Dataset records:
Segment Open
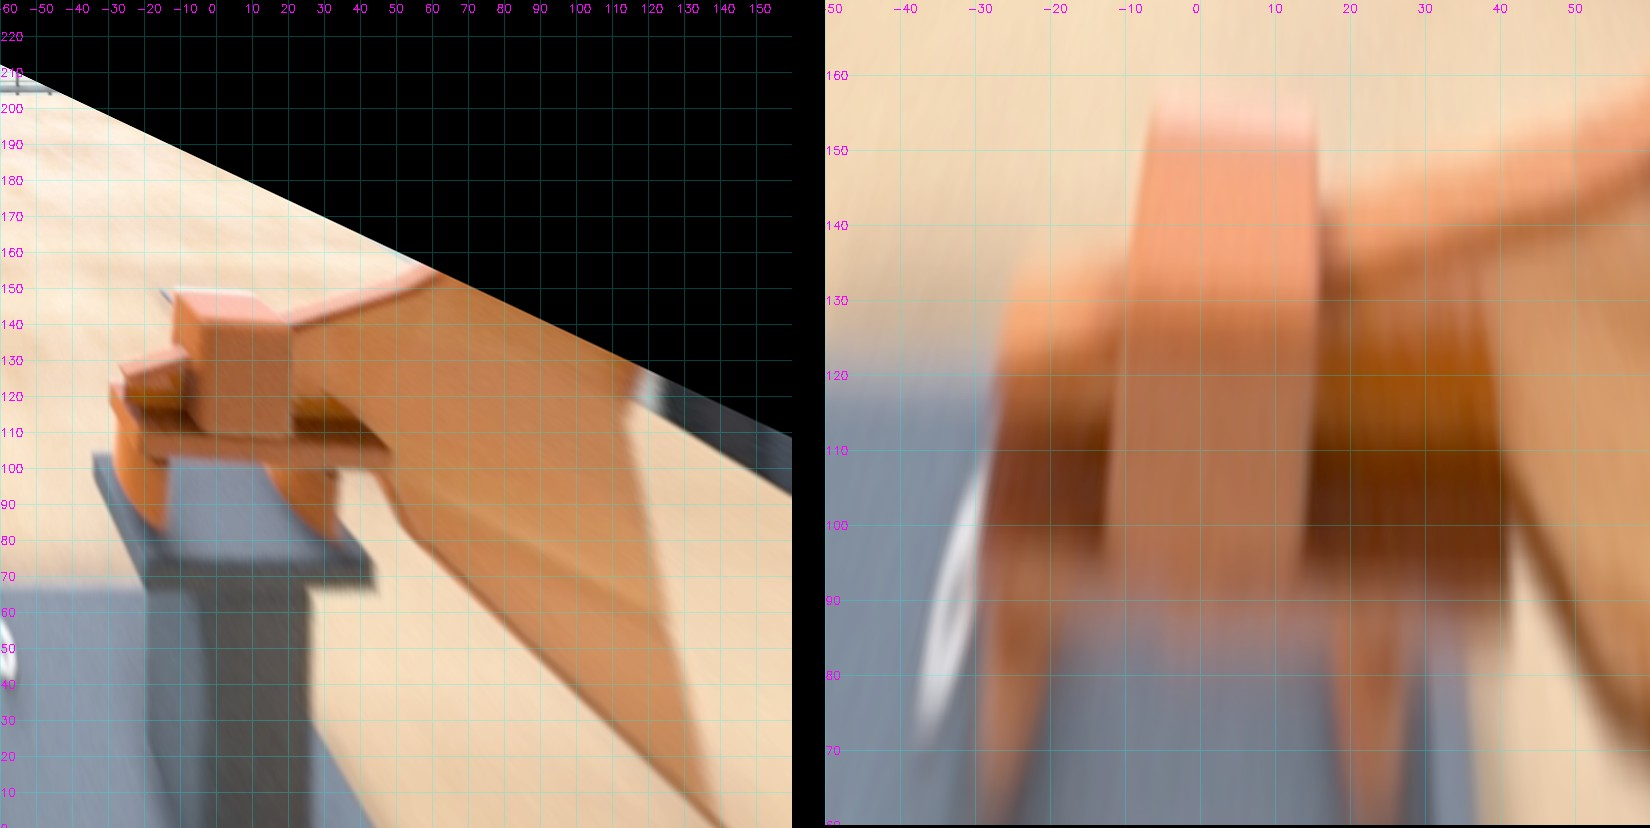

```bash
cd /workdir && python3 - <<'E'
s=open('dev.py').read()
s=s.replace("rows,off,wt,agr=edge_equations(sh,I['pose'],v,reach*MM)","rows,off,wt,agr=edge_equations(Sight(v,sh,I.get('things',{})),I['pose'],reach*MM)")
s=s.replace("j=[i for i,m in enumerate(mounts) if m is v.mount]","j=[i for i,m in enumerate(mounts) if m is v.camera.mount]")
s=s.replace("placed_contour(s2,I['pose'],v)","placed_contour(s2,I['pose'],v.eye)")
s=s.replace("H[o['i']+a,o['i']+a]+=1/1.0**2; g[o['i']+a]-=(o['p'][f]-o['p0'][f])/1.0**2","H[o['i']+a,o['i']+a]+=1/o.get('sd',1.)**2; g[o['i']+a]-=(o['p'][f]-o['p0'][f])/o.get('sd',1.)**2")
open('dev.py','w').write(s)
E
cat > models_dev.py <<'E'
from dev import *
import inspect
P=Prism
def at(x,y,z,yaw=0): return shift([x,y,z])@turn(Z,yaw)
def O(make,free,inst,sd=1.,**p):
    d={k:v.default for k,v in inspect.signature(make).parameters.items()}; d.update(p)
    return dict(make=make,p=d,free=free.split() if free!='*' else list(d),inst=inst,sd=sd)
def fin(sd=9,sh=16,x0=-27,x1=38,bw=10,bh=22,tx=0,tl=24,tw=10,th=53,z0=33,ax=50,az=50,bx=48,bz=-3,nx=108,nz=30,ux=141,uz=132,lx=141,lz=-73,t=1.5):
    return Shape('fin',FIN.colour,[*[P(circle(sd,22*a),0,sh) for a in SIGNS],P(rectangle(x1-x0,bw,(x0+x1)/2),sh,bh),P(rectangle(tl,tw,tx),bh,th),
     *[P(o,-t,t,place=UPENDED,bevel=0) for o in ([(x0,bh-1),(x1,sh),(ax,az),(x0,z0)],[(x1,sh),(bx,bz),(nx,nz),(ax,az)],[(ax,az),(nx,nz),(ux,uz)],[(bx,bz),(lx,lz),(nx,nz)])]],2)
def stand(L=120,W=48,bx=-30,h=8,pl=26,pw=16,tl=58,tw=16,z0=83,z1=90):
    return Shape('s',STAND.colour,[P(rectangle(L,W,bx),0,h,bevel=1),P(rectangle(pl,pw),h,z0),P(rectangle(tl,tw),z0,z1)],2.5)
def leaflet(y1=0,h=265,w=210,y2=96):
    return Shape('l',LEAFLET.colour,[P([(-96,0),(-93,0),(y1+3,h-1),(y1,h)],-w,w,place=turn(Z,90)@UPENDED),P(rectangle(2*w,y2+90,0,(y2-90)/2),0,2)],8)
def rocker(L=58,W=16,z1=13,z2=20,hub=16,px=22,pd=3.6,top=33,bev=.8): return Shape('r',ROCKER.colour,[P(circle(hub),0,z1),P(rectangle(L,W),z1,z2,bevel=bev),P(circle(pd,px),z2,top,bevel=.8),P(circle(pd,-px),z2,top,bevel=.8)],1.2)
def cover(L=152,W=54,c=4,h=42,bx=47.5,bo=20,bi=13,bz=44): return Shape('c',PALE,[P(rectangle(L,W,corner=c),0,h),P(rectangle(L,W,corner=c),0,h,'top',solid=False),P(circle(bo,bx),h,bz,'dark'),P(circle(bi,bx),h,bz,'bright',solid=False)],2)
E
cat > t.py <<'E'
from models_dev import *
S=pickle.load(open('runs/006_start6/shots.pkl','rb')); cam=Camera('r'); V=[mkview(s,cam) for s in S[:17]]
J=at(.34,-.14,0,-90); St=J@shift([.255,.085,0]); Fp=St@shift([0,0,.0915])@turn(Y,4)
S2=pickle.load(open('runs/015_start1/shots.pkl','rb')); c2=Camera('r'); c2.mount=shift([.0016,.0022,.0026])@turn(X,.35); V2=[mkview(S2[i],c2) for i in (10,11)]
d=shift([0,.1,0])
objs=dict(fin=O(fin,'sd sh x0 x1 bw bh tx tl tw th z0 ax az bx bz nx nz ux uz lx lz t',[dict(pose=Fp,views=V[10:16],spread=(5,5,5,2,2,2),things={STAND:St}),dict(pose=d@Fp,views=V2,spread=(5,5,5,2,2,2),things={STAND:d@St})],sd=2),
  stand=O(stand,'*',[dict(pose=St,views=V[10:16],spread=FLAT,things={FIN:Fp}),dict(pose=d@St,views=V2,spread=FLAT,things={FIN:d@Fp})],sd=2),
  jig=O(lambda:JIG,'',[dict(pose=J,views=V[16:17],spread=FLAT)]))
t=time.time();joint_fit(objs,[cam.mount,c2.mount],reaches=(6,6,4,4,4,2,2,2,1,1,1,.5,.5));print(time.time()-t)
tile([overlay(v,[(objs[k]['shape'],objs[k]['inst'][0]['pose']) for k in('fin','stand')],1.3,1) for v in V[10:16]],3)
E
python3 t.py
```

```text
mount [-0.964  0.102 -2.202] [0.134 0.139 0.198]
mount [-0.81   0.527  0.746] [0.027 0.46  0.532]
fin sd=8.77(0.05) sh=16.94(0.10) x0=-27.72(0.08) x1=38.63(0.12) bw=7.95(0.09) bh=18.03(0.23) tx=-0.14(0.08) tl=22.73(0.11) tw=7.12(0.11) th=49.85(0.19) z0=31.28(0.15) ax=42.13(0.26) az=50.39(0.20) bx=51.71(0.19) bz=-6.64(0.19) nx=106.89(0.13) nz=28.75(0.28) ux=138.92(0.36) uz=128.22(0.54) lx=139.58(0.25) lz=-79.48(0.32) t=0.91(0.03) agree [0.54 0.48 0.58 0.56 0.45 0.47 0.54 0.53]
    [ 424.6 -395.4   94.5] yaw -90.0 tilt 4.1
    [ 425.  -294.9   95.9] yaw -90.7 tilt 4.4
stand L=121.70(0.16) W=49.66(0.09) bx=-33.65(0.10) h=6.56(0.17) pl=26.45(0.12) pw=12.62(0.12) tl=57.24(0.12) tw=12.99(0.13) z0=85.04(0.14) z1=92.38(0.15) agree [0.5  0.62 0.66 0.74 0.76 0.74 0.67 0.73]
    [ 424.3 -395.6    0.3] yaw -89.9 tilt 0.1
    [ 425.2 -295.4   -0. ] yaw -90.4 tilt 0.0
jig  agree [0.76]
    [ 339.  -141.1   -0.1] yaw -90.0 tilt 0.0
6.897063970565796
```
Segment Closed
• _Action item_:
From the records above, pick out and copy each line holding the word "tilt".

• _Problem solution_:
    [ 424.6 -395.4   94.5] yaw -90.0 tilt 4.1
    [ 425.  -294.9   95.9] yaw -90.7 tilt 4.4
    [ 424.3 -395.6    0.3] yaw -89.9 tilt 0.1
    [ 425.2 -295.4   -0. ] yaw -90.4 tilt 0.0
    [ 339.  -141.1   -0.1] yaw -90.0 tilt 0.0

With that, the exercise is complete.